Case No.: 2:10-cv-00194-LRH-PAL

10-01-2012

CLARK COUNTY, a political subdivision of the State of Nevada, Plaintiff, v. JACOBS FACILITIES INC., a Foreign Corporation; and/or CRSS CONSTRUCTORS, INC., a Foreign Corporation; ROE Corporations I-X, Defendants.


Removed from the District Court

of Clark County, Nevada

(Business Court)


PARTIES' DOCUMENT PRODUCTION PROTOCOL

COME NOW Plaintiff Clark County and Defendants Jacobs Facilities Inc., and CRSS Constructors, Inc. (collectively, "Jacobs") by and through their undersigned attorneys, and submit this proposed "Document Production Protocol".

DOCUMENT PRODUCTION PROTOCOL

The Parties agree to the following protocol for the production of Discoverable Documents and Electronically Stored Information. As used in this document, the term "Discoverable Documents and Electronically Stored Information" means discoverable documents and data existing in electronic form consistent with Fed. R. Civ. P. 34(a), including by way of example and not by way of limitation (where relevant and not privileged) e-mail, calendars, word processing documents, spreadsheets, electronic slide presentations, databases, and other reasonably accessible electronically stored information relevant to the claim(s) or defense(s) of any party subject to discovery pursuant to Fed. R. Civ. P. 26(b)(1).

The Parties further agree that they will be guided by the Federal Rules of Civil Procedure Guidelines for Discovery of Electronically Stored Information.

1. Electronic discovery. Discovery of electronically stored information shall proceed in the following sequenced fashion:

a. After receiving requests for document production, the Producing Party shall conduct a reasonable and good faith search for responsive documents and electronically stored information. A Producing Party will disclose to a Requesting Party the existence of those sources of electronically stored information that it believes contain responsive information and that are not reasonably accessible, and, to the extent necessary, the Parties will meet and confer concerning such information that has been identified as not reasonably accessible, but a Producing Party shall not have an obligation initially to search or produce from sources of electronically stored information that it identifies as not reasonably accessible because of undue burden or cost in accordance with Fed. R. Civ. P. 26(b)(2) and no such obligation will exist unless and until a showing of good cause is made by the Requesting Party that such searches and production are necessary pursuant to Fed. R. Civ. P. 26(b)(2)(c);
b. The Producing Parties retain their right to argue that certain sources of electronically stored information are not reasonably accessible because of undue burden or cost and further retain their right to seek cost shifting, as appropriate, in the event a Requesting Party demands and shows good
cause supporting production from sources that were deemed by the Producing Party as not reasonably accessible; and
c. On-site inspections of electronic media under Fed. R. Civ. P. 34(a)(2) shall not be permitted, unless otherwise agreed to by the parties or absent exceptional circumstances where good cause and specific need have been demonstrated.
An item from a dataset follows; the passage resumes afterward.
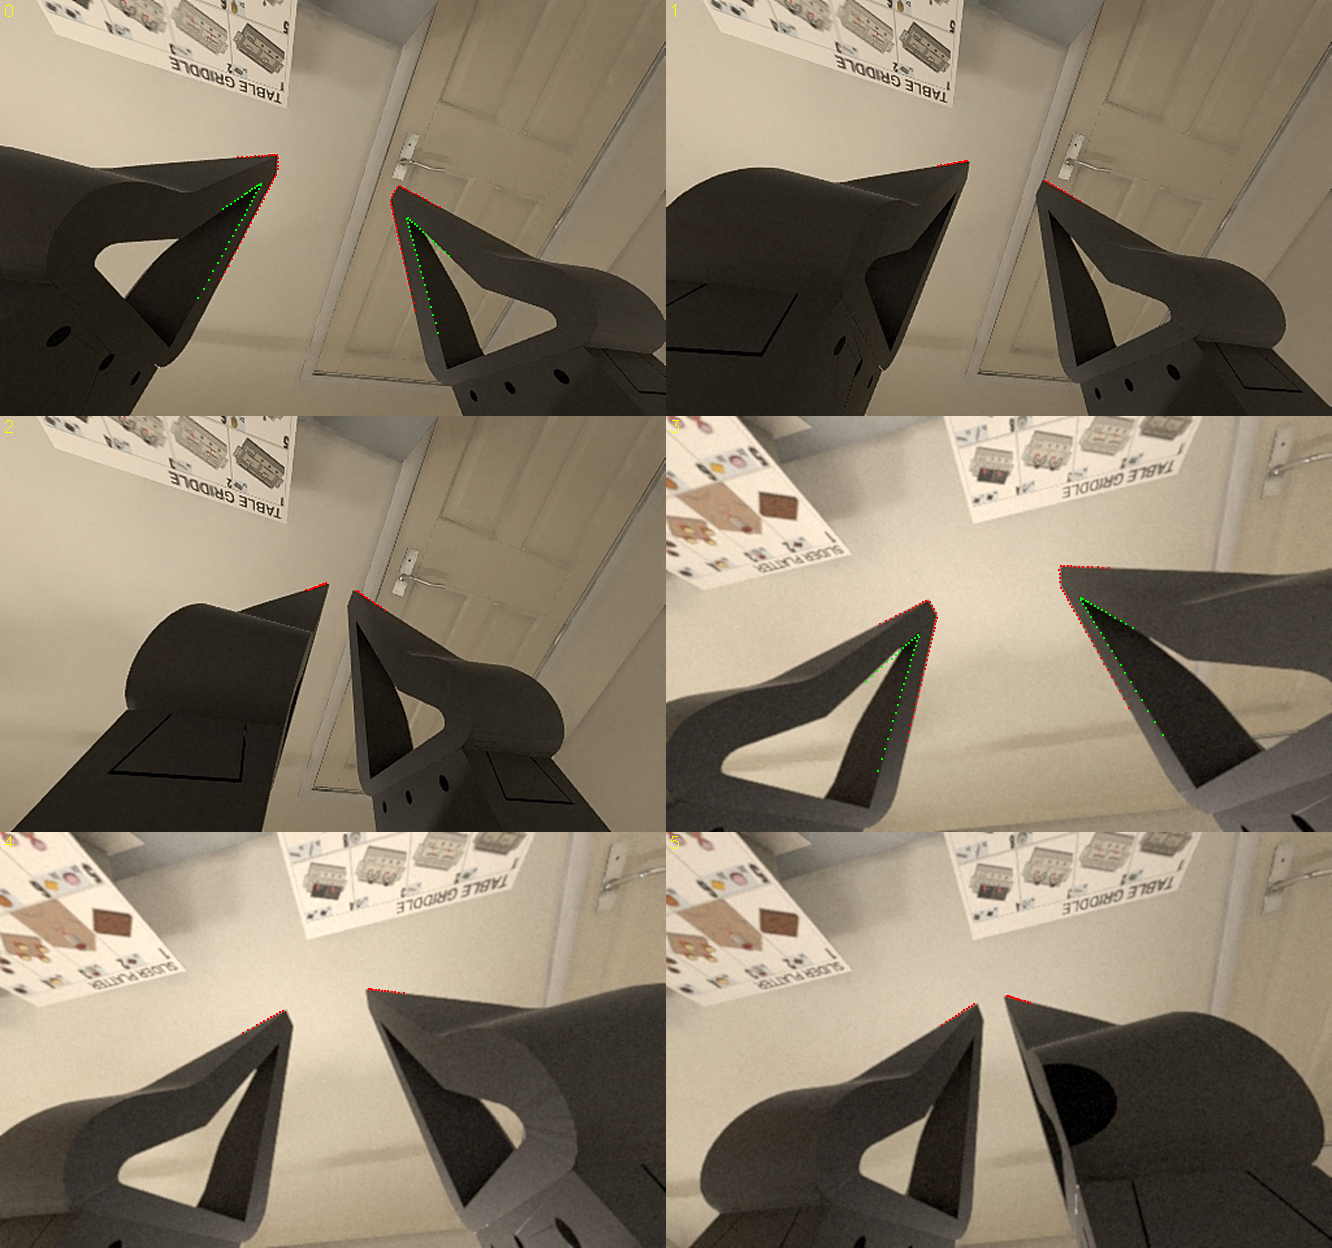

2. General Format of Production. Subject to the provisions of paragraph 4, documents that originally existed in electronic form that are produced in these proceedings shall be produced in electronic image form (described below) in the manner provided herein. Documents that originally existed in paper form may be produced in an electronic image form in the manner provided herein, produced in a paper form or made available for initial examination as outlined in paragraph 3. Notwithstanding the foregoing provisions of this paragraph, the Producing Party reserves the right to request that an alternative format or method of production be used for certain documents and, in that event, the parties will meet and confer to discuss alternative production requirements, concerns, formats, methods and costs associated with same.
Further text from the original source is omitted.